The radius of gyration at three volume fractions with blend and di-block copolymer methods
From the value of Table , all micro-structures of entirely di-block copolymers are ellipsoid in structure. The ellipsoid structures elongate with the increase of PE volume fraction. We use the ratio of Rg12/Rg22 and Rg12/Rg32 to compare their micro-structures. When the equilibrated structure is a perforated lamellae structure, the ratios are 0.38 and 0.32 at 10/10/1 volume fraction. When the equilibrated structure is tube-like, the ratios are about 0.8 at 2/18/1 and 6/14/1 volume fractions. This can be attributed to the different equilibrated structure at three volume fractions. The equilibrated structure at 10/10/1 volume fraction is perforated lamellae. The micro-structure of the entirely di-block copolymer is the longest and thinnest. In particular, this shape can arrange parallel to form the perforated lamellae structure. When the volume fraction of PE polymer increases, the equilibrated structure changes from perforated lamellae to the tube-like structure. If the micro-structure is thin and elongated, it is difficult for PLLA polymers to fill the spaces which are not occupied by the PE polymer and CNTs. Hence, it is easy for the shorter and wider ellipsoid structure to form the tube-like structure.

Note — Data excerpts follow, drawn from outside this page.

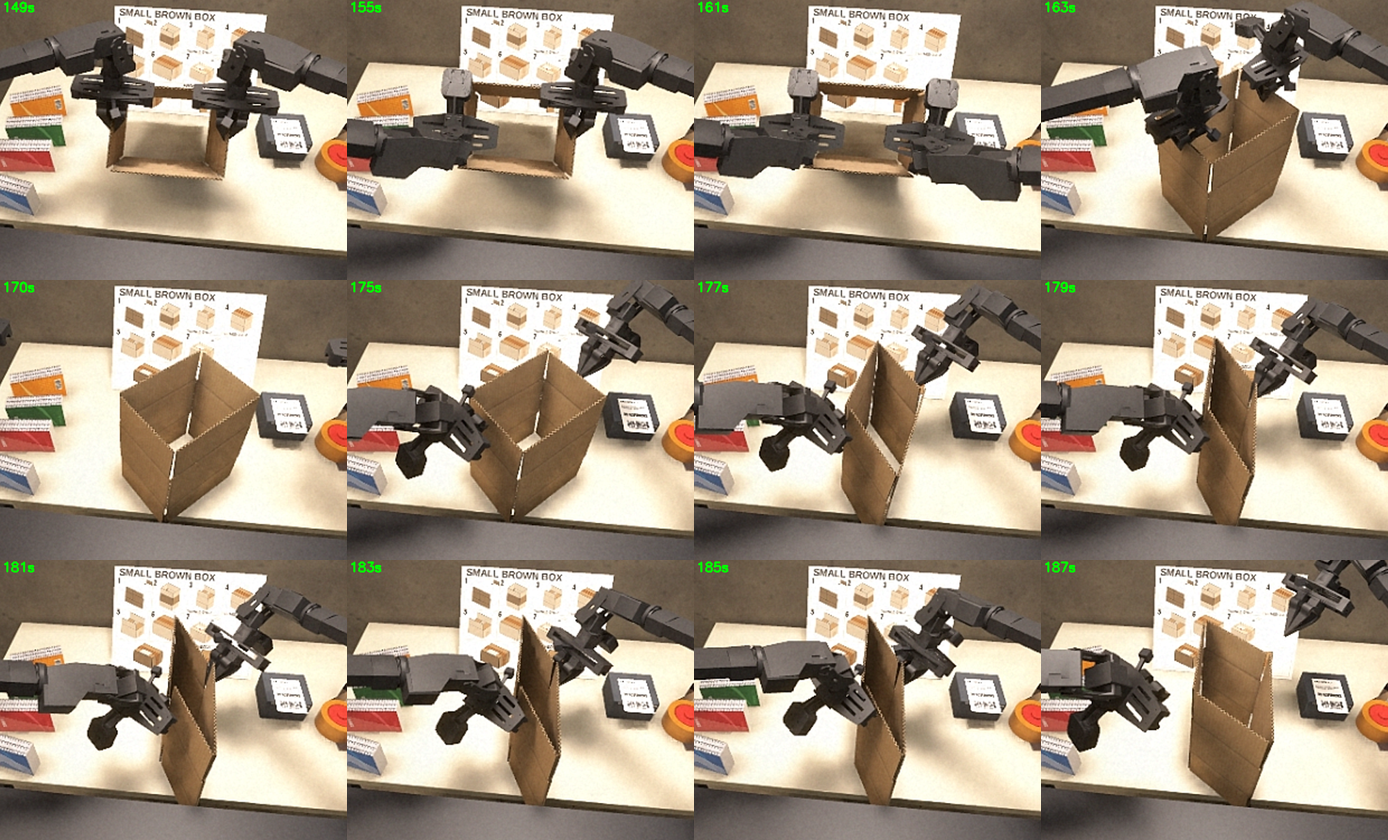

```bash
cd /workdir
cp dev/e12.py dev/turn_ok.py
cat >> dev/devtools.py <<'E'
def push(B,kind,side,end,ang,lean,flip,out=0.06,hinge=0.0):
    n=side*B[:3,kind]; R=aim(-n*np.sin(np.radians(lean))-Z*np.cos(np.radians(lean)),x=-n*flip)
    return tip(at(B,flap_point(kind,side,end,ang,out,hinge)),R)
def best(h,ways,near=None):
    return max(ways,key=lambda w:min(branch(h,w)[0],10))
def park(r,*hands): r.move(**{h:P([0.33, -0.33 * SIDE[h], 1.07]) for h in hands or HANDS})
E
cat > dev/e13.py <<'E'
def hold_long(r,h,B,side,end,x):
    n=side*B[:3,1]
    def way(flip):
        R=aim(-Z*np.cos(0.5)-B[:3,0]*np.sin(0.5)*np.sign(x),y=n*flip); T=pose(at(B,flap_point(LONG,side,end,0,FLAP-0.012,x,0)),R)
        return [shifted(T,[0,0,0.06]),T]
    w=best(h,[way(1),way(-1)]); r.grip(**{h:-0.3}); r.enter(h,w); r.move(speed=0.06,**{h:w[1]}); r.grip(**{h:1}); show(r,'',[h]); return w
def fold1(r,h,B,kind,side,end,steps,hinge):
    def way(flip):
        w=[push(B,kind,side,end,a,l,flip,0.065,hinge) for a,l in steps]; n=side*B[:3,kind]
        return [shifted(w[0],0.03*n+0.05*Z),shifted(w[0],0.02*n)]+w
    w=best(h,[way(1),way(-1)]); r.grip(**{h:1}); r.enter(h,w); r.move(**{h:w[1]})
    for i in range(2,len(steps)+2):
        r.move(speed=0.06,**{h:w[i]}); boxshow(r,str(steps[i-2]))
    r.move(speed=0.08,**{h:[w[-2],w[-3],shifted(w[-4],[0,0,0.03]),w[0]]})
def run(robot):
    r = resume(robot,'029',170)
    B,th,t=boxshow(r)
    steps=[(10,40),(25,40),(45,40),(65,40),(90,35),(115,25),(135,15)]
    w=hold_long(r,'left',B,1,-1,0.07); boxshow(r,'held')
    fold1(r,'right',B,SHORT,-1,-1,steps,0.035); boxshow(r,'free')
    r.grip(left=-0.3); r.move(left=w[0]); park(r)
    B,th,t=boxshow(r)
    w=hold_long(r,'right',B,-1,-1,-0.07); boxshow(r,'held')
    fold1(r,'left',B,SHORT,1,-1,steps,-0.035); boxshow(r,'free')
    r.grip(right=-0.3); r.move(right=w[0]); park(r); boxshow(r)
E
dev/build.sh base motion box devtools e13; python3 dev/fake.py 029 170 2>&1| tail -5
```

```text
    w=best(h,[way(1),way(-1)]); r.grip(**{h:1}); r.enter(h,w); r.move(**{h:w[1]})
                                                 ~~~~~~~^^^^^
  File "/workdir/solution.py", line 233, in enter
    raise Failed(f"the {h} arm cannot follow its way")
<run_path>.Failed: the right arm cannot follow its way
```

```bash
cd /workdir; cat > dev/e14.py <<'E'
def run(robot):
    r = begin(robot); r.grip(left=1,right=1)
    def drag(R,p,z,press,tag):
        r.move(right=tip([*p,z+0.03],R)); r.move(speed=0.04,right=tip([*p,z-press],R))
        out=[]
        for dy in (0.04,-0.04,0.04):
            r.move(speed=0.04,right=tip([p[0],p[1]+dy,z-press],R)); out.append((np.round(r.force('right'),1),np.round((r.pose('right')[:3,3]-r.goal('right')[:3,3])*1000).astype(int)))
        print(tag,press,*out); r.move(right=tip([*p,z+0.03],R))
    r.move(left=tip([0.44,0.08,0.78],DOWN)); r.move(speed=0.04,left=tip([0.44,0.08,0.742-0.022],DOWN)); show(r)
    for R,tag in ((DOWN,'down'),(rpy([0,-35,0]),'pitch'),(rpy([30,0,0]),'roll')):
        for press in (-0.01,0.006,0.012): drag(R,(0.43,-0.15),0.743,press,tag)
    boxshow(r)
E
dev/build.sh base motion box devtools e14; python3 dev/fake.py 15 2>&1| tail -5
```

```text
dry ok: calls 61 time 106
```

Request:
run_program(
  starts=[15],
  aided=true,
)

Unlike the blend system, where no relationship exists between the micro-structure and the equilibrated structure, in the di-block copolymer system, the micro-structure and equilibrated structure have specific relationships such as the long and thin ellipsoid forming the perforated lamellae. It is difficult in the blend system to find the relationship between micro-structures and equilibrated structures due to the unrestricted conditions between PE and PLLA polymers.